Relationship jokes
What do you get when you cross mums and makeup?
Beauty!
When your wife takes 30 minutes to get ready.
Me: Takes five minutes.
Me: Hun, you done yet?
Alright ALYA and drew ALYA's boyfriend!! Have a good fucking life, I hardly even think drew is real but uk whatever I've passed on but DREW if u fucking wanna beef, I'll fight u bro, ur prob a stick, I'm fucking doing push ups 4 times a week 100 each.
What do women and dog turds have in common?
The older they get, the easier they are to pick up.
Dmitriy has no mother.
Memes
My wife and I went to the bar to get a drink, but 2 mins later, I see her dead on the ground. I guess she couldn't see the bottle flying at her face. Then I laughed and went home.
Hey Gwen, uhhhhhhh, fresfry told me to tell you I like you. Jk, I don't.
Gwen pegs Xavier.
My boyfriend's sister is mad because I smashed his girl.
"Roses are red, I'm a girl, Now go and take a hike."
Are you winter? Because you will be coming soon.
Me: Sister, are you wearing makeup?
My sister wearing all the world's makeup.
Sister: Just a little.
Women, you're a marshmallow because you're white, squashy, and everyone sticks their stick inside you.
Know why they call gonorrhea gonorrhea?
'Cause once you have it, everyone is gone.
Gwen: Prince, they told me you'd be crying back. What do you want?
Prince: Nothing...BUT CAN WE GET BACK TOGETHER!?!??

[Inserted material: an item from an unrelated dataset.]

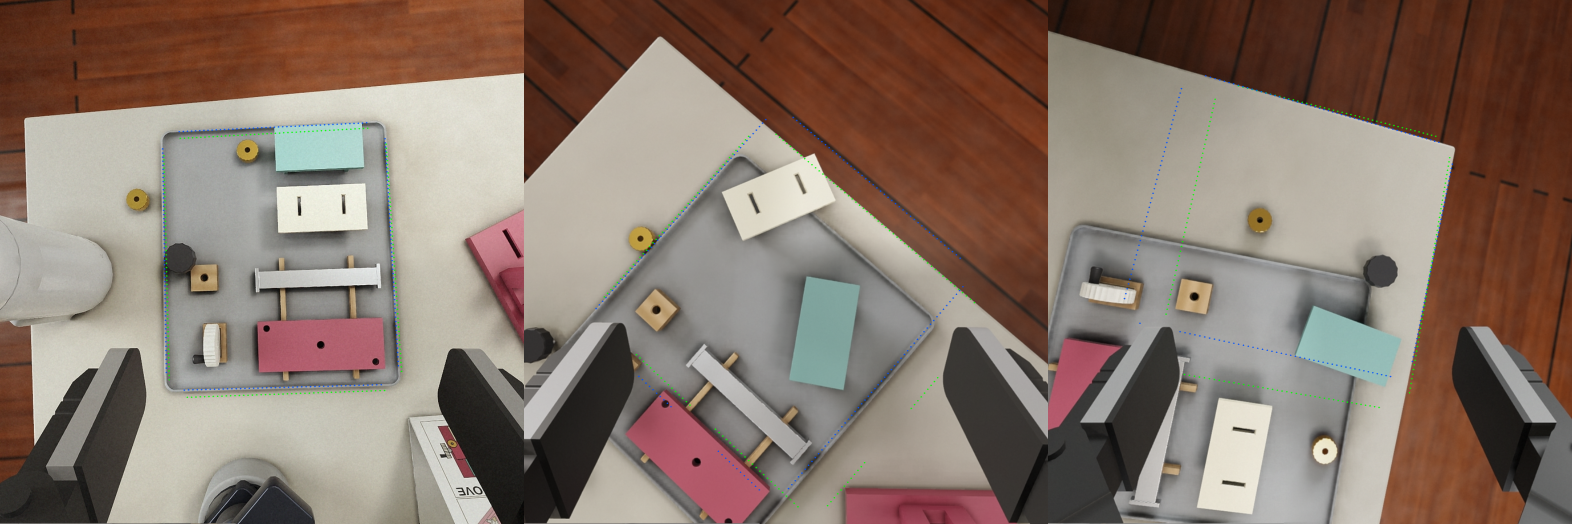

Gwen: Sorry...BUT...I have a life to live now. I'm logging off this site and going to watch some TV. I'll be back in 1 hour, but we are done...DONE...DONE.
"Hey, is that a peach?"
*gets slapped on the butt*
"Noted."
It’s funny my sister wanted to have sex with me.
Yo mamma sucks!
"Can we do 69?"
"How about we do 9/11 since we will crash together?"
Guys, this is so disrespectful, I love Jesus. I go to church every Tuesday morning to give Jesus a... giffffffft.